I don't get anything about this book, called 2666, heralded as a "masterpiece" here, and also here. It's by Chilean-born author, Roberto Bolano, and published posthumously, and translated from the Spanish, after his death at 50 in 2003.
First of all, I don't get why this is such a magnificent work of fiction. Surely, it is long. Surely, it is
hypnotic, with its 800-word sentences and endless endless endless lists. For instance:
"Then, too, she was against cults and healers and all those despicable people who tried to swindle the poor. She thought botanomancy, or the art of predicting the future through plants, was trickery. Still, she knew how it worked, and once she explained to a third-rate healer the different branches of the divinatory art of botanomancy, namely: Floromancy, or the study of the shapes, movements, and reactions of plants, subdivided in turn into cromniomancy and fructomancy, the reading of sprouting onions or fruits, and also dendromancy, the interpretation of trees, and phyllomancy, the study of leaves, and xylomancy, or divination using wood and tree branches, which, she said, is lovely, poetic, but has more to do with...."

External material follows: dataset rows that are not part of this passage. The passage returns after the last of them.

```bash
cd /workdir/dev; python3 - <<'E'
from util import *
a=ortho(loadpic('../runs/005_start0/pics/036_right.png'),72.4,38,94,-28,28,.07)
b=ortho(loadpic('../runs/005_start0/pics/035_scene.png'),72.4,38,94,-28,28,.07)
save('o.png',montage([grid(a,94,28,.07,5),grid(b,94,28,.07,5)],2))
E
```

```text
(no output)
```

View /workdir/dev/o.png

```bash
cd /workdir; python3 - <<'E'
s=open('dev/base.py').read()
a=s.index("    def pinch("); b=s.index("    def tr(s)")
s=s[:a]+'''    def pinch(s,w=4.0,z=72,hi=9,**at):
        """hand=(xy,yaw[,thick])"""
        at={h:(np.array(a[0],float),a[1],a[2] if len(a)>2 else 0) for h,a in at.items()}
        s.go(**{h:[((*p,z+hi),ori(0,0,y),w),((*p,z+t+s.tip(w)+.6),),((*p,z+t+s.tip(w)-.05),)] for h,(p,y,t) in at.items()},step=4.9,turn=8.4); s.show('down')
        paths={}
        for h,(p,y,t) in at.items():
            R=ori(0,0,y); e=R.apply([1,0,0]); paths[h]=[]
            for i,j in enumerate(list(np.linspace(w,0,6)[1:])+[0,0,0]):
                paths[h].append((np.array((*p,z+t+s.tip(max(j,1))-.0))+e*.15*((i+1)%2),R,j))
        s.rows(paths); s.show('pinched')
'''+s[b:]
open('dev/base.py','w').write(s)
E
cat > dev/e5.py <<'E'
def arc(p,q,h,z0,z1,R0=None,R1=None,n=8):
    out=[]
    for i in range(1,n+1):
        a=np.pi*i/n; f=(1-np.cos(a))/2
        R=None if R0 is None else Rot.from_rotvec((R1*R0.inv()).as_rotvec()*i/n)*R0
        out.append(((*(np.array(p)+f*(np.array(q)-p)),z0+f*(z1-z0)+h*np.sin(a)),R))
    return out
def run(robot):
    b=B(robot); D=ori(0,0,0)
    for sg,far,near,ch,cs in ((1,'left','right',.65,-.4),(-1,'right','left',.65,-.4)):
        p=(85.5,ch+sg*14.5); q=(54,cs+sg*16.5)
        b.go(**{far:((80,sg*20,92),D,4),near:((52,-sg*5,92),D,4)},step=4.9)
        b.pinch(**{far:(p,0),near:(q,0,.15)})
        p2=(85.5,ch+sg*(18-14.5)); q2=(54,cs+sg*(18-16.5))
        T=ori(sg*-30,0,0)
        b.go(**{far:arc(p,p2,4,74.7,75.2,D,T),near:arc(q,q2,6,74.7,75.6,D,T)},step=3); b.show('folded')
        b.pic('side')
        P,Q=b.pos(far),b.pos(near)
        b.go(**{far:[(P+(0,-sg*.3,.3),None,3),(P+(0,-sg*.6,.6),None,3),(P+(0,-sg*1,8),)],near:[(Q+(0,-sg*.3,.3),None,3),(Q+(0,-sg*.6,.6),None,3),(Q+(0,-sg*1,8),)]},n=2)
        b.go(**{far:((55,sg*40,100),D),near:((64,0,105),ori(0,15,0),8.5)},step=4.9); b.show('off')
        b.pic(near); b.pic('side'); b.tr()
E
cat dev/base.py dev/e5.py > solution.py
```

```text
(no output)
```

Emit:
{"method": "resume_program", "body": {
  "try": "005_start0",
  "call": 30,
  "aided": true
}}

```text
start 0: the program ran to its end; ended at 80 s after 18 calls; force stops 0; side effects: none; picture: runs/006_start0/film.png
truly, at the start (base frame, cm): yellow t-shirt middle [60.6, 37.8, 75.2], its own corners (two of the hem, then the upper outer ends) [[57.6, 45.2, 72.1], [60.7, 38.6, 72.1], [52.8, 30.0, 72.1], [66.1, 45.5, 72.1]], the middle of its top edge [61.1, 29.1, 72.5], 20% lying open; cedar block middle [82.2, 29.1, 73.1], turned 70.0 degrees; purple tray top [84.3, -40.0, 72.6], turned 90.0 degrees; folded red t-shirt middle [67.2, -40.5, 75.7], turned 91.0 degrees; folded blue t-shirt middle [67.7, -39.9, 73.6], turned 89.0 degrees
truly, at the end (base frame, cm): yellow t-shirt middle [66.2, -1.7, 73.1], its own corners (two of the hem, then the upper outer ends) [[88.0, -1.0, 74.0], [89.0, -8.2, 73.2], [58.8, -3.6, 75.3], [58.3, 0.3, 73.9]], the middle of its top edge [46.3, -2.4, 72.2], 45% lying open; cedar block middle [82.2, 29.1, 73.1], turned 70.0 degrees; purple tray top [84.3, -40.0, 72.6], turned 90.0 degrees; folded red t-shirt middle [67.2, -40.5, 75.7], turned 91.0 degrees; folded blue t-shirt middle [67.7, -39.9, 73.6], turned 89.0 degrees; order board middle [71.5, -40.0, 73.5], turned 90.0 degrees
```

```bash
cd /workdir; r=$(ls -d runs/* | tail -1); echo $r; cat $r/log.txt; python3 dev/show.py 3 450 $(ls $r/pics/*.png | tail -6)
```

This goes on and on and on; the paragraph is 10 pages long! Ten. Pages. Long.
Some of the list-y descriptions are short, but also hypnotic. And incredibly boring:
"All four were put up at the same hotel. Morini and Norton were on the third floor, in rooms 305 and 311, respectively. Espinoza was on the fifth floor, in room 509. And Pelletier was on the sixth floor, in room 602. The hotel was literally overrun by a German orchestra and a Russian choir, and there was a constant musical hubbub..."
Uh, and this matters, because?
The book contains five parts, called "Parts," some of which are vaguely connected, but mostly, not. The hotel room list is from "The Part about the Critics," describing four academics who specialize in the study of Archimboldi, a mysterious German writer. There's "The Part about Amalfitano," who's a Mexican academic. "The Part about Fate" is about a black newspaper reporter, and is set in Mexico but not really relevant to anything else. Then, there's "The Part about the Crimes," an endless digressive list of women who are murdered in Santa Teresa, a city in the north of Mexico. Finally, there's "The Part about Archimboldi," who turns out to be a pseudonym of a World War II German soldier who lives all over the world, and sometimes in Mexico.
Trust me when I say this: None of this makes any sense. Whatsoever.
I don't get the title, either. What the hell does it mean? There's no explanation in the nearly 900-page text. Maybe that's the year when readers might finally understand what this book is about. There are some great books that are difficult to understand, like Ulysses, say. But I can tell that it's a work of genius. This book is impossible to understand. But I can't tell anything else about it, whatsoever.
I mean: Whatsoever.
(But, maybe, if you have trouble falling asleep, just start reading, from page one. I guarantee a Trance-like State, or your money back!)